As soon as cameras could take moving pictures of combat, war became a popular subject for narrative movies. Although no one can be certain of the exact "first" war movie, many historians feel it is probably a one-and-a-half-minute pro-war film, Tearing Down the Spanish Flag , made on a set in New York City immediately after the United States declared war on Spain in April 1898. The precedent was set. All the wars in American history have had stories told about them by Hollywood, although some wars are more popular than others. A relatively small number are based on the Revolutionary War, among them The Patriot (2000), staring Mel Gibson, and Revolution (1985), starring Al Pacino. The Civil War was a popular topic in silent film days, but because "the enemy is us," it has become a war used to tell stories about family conflicts ("brother against brother"), racial issues, or romances.
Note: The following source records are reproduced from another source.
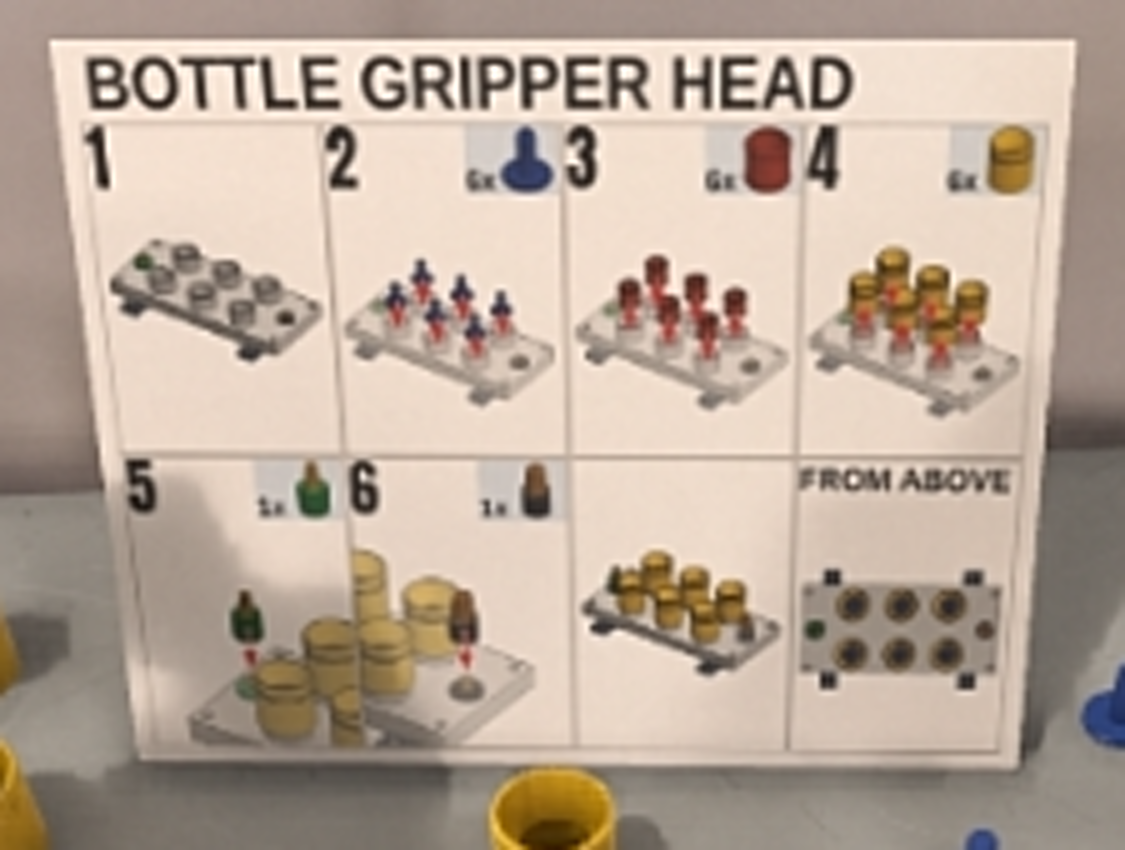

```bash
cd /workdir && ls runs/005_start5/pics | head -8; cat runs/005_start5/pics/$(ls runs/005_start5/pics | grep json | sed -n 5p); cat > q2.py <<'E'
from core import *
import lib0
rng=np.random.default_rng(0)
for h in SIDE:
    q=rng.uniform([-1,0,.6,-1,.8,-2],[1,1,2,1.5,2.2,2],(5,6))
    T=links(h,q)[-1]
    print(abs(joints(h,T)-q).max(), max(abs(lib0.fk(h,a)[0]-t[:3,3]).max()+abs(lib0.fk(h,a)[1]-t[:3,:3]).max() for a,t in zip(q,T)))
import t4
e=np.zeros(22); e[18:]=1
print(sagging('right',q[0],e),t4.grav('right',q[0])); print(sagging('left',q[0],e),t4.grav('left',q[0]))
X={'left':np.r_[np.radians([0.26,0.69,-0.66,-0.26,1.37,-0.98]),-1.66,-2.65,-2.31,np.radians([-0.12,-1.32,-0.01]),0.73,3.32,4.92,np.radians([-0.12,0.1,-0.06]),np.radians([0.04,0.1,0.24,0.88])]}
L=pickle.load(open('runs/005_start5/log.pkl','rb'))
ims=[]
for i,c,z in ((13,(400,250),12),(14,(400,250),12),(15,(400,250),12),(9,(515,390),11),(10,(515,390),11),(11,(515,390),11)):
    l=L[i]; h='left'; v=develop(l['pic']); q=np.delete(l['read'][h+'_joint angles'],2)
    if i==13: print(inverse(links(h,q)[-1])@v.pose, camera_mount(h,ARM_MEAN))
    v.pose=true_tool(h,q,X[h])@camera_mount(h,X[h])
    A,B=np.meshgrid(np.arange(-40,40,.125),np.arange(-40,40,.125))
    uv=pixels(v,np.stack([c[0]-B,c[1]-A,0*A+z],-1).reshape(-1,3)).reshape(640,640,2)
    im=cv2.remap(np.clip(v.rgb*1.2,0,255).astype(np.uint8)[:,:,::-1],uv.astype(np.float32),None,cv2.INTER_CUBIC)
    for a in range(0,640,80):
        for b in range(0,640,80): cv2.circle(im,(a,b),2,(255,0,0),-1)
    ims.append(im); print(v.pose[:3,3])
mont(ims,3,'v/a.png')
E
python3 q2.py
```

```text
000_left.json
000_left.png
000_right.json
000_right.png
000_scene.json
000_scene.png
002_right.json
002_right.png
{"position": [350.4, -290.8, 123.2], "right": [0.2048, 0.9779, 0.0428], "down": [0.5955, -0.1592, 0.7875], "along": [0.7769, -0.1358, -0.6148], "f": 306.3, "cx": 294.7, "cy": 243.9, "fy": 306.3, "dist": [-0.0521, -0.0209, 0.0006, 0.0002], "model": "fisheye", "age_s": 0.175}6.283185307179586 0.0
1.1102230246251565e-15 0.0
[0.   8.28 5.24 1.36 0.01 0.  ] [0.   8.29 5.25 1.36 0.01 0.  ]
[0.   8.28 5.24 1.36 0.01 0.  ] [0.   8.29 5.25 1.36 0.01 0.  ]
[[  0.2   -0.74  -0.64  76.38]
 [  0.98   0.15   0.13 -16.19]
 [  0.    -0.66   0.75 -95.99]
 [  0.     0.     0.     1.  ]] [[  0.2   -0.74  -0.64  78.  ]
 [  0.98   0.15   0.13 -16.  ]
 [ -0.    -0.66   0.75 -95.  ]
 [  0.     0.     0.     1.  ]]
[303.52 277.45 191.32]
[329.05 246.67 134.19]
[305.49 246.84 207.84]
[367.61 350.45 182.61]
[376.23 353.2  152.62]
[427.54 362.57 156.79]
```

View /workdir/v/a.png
Successful Civil War movies include The Birth of a Nation (1915), Gone with the Wind , The Red Badge of Courage (1951), The Horse Soldiers (1959), and Glory (1989).

World War I inspired such successful films as The Big Parade (1925), What Price Glory (made in 1926 and remade in 1952), Lilac Time (1928), Wings , Hell's Angels ,

Steven Spielberg's Saving Private Ryan (1998) brought new realism to the depiction of combat.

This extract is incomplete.